GroundMetrics Inc. has partnered with Carbo Ceramics, ConocoPhillips, Sandia National Laboratories and Weatherford to run a successful test in a West Texas oil well that was able to observe where proppant propagated through the subsurface during a hydraulic frac.

The standard technology for imaging unconventional fields is microseismic monitoring but this only maps where rocks are breaking and producing characteristic "popping" noises. Microseismic images do not show where proppant is going or where it is propping open fracture systems.

Carbo Ceramics' and GroundMetrics' recent joint test proved that their technology is able to do so. GroundMetrics used its proprietary electromagnetic source and sensor system to stimulate and detect 230 000 lbs. of Carbo Ceramics' electrically conductive proppant after it was pumped into an 8000 ft. deep well. The resulting data was processed into an earth model that imaged exactly where the proppant had gone underground.
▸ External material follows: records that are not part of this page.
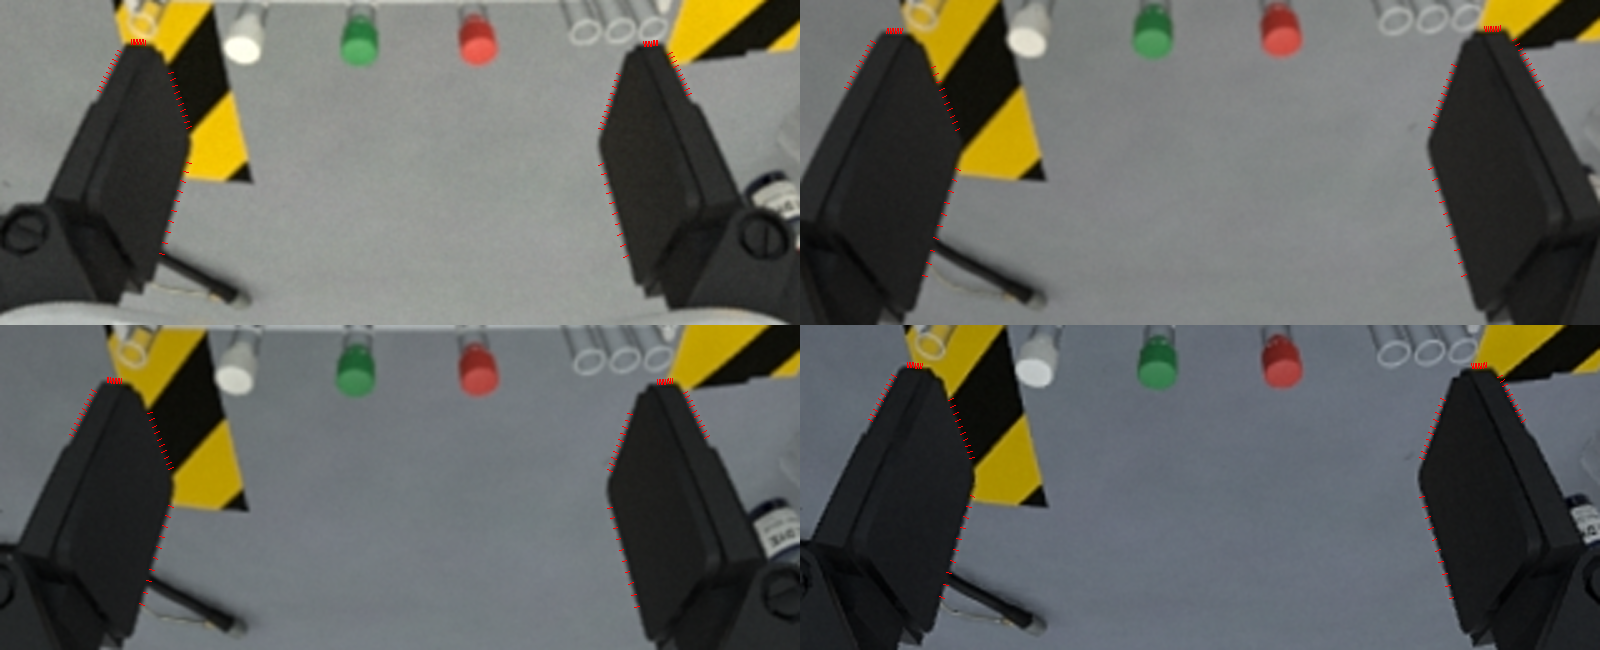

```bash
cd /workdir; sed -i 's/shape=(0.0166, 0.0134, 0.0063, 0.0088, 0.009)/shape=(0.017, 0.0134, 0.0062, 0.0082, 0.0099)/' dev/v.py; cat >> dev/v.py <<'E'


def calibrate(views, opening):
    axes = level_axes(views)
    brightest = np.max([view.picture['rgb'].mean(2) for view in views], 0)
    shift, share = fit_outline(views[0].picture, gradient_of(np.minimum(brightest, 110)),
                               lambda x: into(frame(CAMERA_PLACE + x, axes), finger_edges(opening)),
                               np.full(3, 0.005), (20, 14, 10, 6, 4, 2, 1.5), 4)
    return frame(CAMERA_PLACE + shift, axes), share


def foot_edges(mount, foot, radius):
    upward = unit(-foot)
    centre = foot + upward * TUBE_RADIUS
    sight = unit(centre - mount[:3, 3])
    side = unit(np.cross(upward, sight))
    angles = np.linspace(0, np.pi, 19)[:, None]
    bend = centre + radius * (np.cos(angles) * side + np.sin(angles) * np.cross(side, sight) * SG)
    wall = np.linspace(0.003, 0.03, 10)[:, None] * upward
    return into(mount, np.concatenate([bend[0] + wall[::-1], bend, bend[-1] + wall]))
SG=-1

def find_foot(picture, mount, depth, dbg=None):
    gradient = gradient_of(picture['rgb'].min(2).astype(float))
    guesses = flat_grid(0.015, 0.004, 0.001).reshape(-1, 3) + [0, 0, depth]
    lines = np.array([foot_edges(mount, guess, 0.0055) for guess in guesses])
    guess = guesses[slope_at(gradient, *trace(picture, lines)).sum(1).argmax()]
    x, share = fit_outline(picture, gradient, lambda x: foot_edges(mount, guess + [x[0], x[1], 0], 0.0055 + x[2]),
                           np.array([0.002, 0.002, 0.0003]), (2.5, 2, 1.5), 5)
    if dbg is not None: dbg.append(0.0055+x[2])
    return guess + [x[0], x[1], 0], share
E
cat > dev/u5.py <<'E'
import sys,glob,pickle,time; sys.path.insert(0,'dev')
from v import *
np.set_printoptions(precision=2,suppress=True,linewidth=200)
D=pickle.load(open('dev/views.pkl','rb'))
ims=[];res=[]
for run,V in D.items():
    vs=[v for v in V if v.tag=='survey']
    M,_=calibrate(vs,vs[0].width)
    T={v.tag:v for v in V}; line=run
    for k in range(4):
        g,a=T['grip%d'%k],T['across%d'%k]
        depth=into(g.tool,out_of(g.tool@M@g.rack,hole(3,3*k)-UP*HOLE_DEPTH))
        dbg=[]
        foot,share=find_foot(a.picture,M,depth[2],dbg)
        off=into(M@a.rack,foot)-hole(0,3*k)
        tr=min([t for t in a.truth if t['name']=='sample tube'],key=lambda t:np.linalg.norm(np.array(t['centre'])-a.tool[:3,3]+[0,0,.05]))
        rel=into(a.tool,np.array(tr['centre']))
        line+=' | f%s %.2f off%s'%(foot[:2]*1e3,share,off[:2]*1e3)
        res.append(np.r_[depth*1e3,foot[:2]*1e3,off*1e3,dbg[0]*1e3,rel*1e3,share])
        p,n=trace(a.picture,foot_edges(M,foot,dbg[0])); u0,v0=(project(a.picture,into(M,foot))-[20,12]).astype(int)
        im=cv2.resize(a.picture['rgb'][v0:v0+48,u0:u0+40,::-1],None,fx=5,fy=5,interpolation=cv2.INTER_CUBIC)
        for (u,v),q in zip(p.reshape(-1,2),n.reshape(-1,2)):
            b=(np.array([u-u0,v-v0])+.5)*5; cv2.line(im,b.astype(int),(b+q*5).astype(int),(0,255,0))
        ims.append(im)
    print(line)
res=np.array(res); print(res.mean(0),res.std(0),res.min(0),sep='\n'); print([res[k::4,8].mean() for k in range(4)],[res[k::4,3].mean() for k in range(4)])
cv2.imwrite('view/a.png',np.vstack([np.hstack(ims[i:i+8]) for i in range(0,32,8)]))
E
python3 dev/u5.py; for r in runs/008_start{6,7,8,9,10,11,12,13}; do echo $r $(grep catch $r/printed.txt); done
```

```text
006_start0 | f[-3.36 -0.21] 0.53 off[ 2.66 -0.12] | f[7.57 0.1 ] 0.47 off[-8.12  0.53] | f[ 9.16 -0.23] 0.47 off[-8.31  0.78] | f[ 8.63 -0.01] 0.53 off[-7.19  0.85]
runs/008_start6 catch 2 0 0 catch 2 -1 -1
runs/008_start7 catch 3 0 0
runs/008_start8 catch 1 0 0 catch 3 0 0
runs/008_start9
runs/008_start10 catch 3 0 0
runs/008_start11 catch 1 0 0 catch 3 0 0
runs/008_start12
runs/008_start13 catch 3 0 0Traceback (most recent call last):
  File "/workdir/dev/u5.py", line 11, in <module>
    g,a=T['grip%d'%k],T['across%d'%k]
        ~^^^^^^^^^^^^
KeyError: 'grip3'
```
"There are several E&P companies that are very interested in that because finally we will be able to tell, 'Are we effectively stimulating these rocks and should we have our well spacing at X, Y, or Z, or in between?'" said Gary Kolstad, president and CEO of Carbo Ceramics to JPT Magazine. "Now you can take a look and say, 'Am I really spending my capital how I should?'"

"We're very excited about the results from this survey," said George Eiskamp, CEO at GroundMetrics. "Given the current crisis in the industry, we must leverage innovative technologies to find new ways to optimise production. Electromagnetic imaging of conductive proppant is a perfect example. It gives operators actionable insights that can dramatically shift the economics of a given field."